It's tax filing season and like every year there are some changes to the system, particularly regarding the Affordable Health Care Act.

Open enrollment for universal health care ended on Feb. 15th and personal income tax filings are the next part to take care of, whether you have coverage or not.

"It's going to impact every individual who files at 2014 federal return," said Steve Slater, managing director at the accounting firm UHY Advisors NY.

The IRS is estimating 75% of Americans have coverage this tax season, he said.

Here's what you need to know:

 

If you're covered

There will be a box to check off when you file your income tax that says that you have coverage. If you filed for insurance through the federal marketplace, you should have received a 1095-A form at the end of January.

This form provides your estimated income, what you paid for health care and information on your health insurance subsidies.

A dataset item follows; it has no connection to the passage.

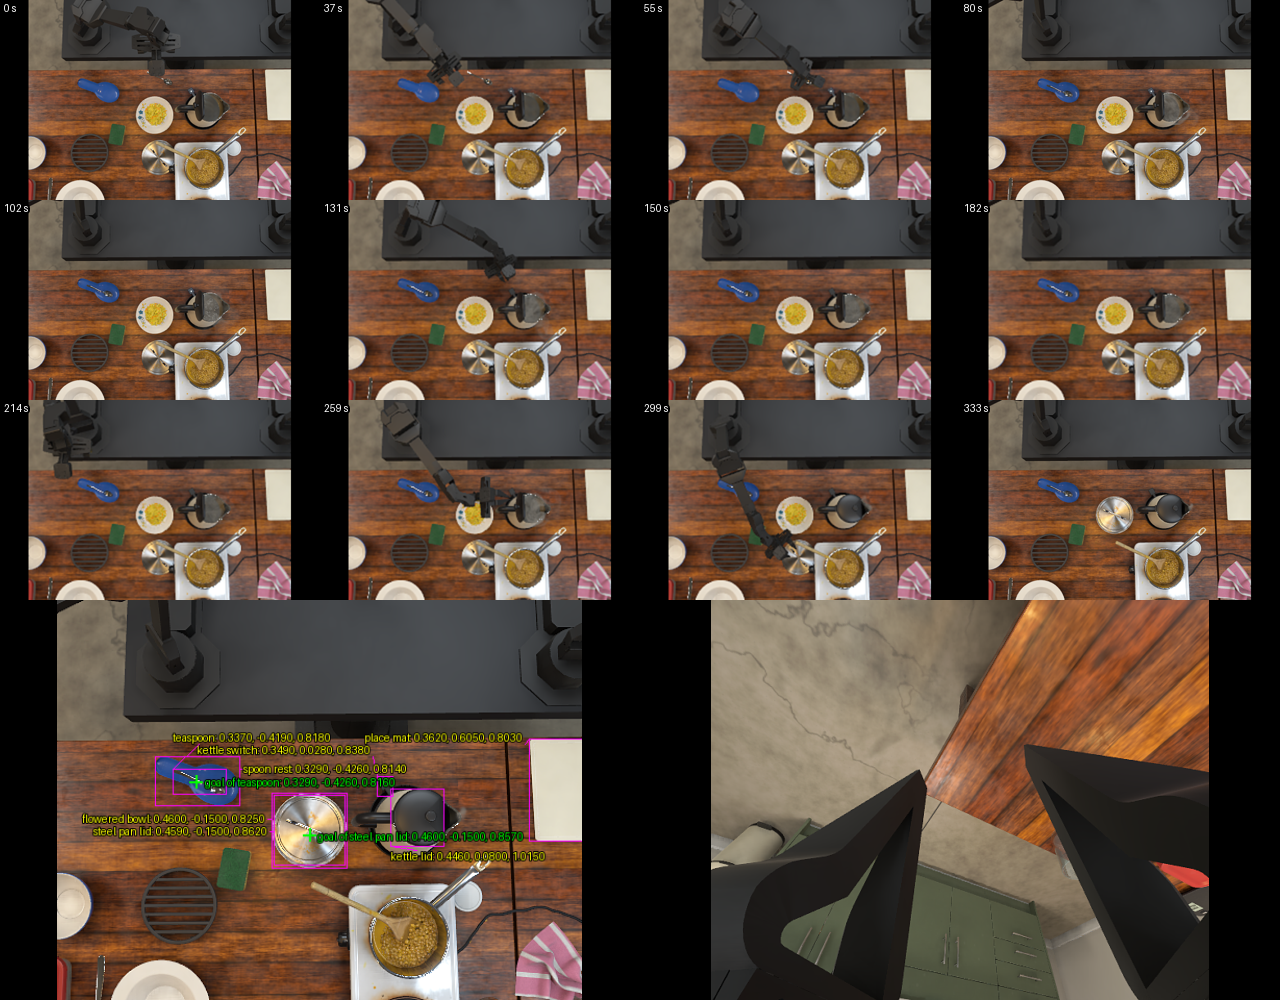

If you received subsidies, you will need to file a Premium Tax Credit form 8962.

However, if your subsidies didn't fit your income this year, "now comes the day of reckoning," Slater said.

If your income was higher than the subsidies were adjusted for, you will owe money.

If it was lower and you are owed money, you can file for an advance premium tax credit, which would pay the money you owe to your insurance company which will deduct it from your premium.

You can instead file for a premium tax credit, which will add the money you're owed to your tax return.

There's a chance that your premium advance tax credit was paid to your insurance company already, which will be noted in your 1095-A form.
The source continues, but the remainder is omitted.